[1] Keluarga

766 77 6
                                    

Banyak orang yang iri terhadap keharmonisan keluarga Anugerah. Keluarga mereka bukan dari kalangan konglomerat yang tajir melintir, bukan juga dari keturunan bangsawan yang penuh keagungan. Mereka hanya sebuah keluarga dengan kesederhanaan. Mahesa sebagai kepala keluarga berhasil membangun lingkungan yang nyaman bagi anak-anaknya. Walaupun kadang masih memberontak, tetapi anak-anak Mahesa selalu menurut setelah diajak diskusi lebih lanjut. Mahesa dan Alin memang pandai dalam berkomunikasi. Sebisa mungkin mereka berusaha mengomunikasikan masalah dengan kepala dingin.

Seumur hidup mejadi anak Mahesa dan Alin, tidak sekali pun Anugerah pernah menangis karena sakit hati akan perkataan mereka. Orang tuanya lebih memilih diam saat sedang emosi. Kalau kenakalan-kenakalan kecil yang Anugerah lakukan, paling hanya akan dinasihati. Lalu setelah itu dilupakan begitu saja, bukan diungkit-ungkit sampai satu bulan ke depan. Begitulah Anugerah dibentuk menjadi seorang laki-laki di keluarganya.

Anugerah punya adik. Usia mereka terpaut tiga tahun lebih sedikit.
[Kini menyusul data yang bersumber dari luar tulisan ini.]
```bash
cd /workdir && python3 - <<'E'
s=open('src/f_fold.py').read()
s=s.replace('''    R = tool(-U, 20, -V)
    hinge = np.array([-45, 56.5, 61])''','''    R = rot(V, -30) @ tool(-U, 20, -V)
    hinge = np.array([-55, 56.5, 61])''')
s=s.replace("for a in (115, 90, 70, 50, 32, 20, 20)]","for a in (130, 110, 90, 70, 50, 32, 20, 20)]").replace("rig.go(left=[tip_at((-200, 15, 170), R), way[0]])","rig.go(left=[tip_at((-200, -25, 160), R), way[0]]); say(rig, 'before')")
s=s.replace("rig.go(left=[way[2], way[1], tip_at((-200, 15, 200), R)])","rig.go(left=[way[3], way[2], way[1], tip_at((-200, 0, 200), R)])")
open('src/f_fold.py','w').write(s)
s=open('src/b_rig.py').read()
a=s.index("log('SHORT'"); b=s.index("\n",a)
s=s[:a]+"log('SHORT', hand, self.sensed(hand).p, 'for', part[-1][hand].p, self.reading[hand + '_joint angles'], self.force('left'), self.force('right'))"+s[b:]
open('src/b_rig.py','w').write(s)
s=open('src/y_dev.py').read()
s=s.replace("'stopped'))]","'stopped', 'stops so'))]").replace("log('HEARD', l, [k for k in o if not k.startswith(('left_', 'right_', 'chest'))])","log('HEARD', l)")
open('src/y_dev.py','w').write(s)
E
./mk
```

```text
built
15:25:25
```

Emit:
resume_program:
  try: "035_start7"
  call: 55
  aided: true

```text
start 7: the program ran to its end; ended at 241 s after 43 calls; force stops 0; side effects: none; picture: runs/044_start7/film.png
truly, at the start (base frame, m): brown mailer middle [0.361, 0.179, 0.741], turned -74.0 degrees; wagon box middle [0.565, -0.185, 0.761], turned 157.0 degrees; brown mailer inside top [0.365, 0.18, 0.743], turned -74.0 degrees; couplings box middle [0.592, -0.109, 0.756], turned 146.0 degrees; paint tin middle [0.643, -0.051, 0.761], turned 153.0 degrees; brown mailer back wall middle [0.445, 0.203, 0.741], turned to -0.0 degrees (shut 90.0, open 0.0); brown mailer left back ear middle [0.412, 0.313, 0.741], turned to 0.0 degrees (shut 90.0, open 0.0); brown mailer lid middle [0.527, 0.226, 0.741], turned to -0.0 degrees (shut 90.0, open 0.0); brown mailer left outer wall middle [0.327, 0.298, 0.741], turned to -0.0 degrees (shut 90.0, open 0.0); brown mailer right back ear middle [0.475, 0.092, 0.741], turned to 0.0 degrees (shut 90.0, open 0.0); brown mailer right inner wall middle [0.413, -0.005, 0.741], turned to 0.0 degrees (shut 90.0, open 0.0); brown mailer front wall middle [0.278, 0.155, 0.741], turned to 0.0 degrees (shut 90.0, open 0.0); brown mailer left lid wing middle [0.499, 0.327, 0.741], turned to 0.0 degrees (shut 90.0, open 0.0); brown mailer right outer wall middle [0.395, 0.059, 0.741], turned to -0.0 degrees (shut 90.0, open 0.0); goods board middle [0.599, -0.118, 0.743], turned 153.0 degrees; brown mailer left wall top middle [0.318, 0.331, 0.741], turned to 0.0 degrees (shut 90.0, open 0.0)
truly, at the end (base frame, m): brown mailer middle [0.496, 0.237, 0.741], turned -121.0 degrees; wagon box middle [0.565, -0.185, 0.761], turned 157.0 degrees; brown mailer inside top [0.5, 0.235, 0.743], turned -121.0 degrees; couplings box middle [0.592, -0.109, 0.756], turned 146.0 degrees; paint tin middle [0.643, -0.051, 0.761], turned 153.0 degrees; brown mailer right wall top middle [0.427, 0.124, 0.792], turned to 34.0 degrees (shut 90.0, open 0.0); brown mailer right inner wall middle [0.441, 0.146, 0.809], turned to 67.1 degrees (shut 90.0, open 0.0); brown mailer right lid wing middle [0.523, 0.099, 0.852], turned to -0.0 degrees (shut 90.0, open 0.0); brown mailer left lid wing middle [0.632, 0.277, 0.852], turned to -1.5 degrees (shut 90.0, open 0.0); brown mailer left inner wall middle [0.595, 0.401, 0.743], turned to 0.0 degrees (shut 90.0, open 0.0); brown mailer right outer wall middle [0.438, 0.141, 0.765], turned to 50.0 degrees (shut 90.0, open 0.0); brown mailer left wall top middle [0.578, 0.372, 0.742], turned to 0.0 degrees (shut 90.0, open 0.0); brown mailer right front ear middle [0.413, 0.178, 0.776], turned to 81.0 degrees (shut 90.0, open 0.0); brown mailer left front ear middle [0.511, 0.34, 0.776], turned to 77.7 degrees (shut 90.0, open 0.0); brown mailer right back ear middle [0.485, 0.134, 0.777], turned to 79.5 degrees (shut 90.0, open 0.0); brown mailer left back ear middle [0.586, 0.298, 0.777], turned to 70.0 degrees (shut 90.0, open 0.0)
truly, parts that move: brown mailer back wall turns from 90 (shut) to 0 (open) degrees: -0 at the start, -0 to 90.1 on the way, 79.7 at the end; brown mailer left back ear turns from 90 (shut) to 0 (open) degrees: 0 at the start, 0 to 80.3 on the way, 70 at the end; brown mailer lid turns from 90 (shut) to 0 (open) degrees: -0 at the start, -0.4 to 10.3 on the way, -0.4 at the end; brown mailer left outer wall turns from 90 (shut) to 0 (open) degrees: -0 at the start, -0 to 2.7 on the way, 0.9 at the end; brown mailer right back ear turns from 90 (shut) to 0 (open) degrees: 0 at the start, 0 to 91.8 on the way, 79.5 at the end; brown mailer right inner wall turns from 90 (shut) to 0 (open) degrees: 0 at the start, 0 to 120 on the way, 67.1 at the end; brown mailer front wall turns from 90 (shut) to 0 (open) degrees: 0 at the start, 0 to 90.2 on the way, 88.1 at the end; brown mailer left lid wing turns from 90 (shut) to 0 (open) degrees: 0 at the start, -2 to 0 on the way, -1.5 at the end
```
Namanya Ega, Megantara Kusuma. Kadang Anugerah iri karena nama Ega ada dua kata, sementara miliknya hanya satu. Terlepas dari itu, hubungan mereka layaknya kakak-adik di luar sana. Ega paling suka menjaili sang kakak saat ia gabut, sementara Anugerah yang terpaksa sabar harus meladeni Ega, suka tak suka. Kalau tidak diladeni malah makin menjadi anak itu.

Namun, belakangan ini Ega jarang di rumah. Dua bulan lalu Ega bilang dia punya pacar. Satu angkatan dengannya. Jujur, Anugerah jadi sedikit cemburu. Tak jarang ia malah marah karena Ega tak punya banyak waktu di rumah. Ia terbiasa hidup dengan Ega, kalau Ega lebih asyik dengan yang lain rasanya ada yang hilang.

"Belum tidur, Bang?" tegur Alin saat melihat si sulung ada di ruang tamu.

Anugerah segera menoleh ketika mendengar suara sang bunda. Ia tersenyum kecil. "Nungguin Ega. Beberapa hari ini dia pulang larut malam terus, pas Abang udah tidur baru dia sampe rumah. Padahal Abang kangen sama dia."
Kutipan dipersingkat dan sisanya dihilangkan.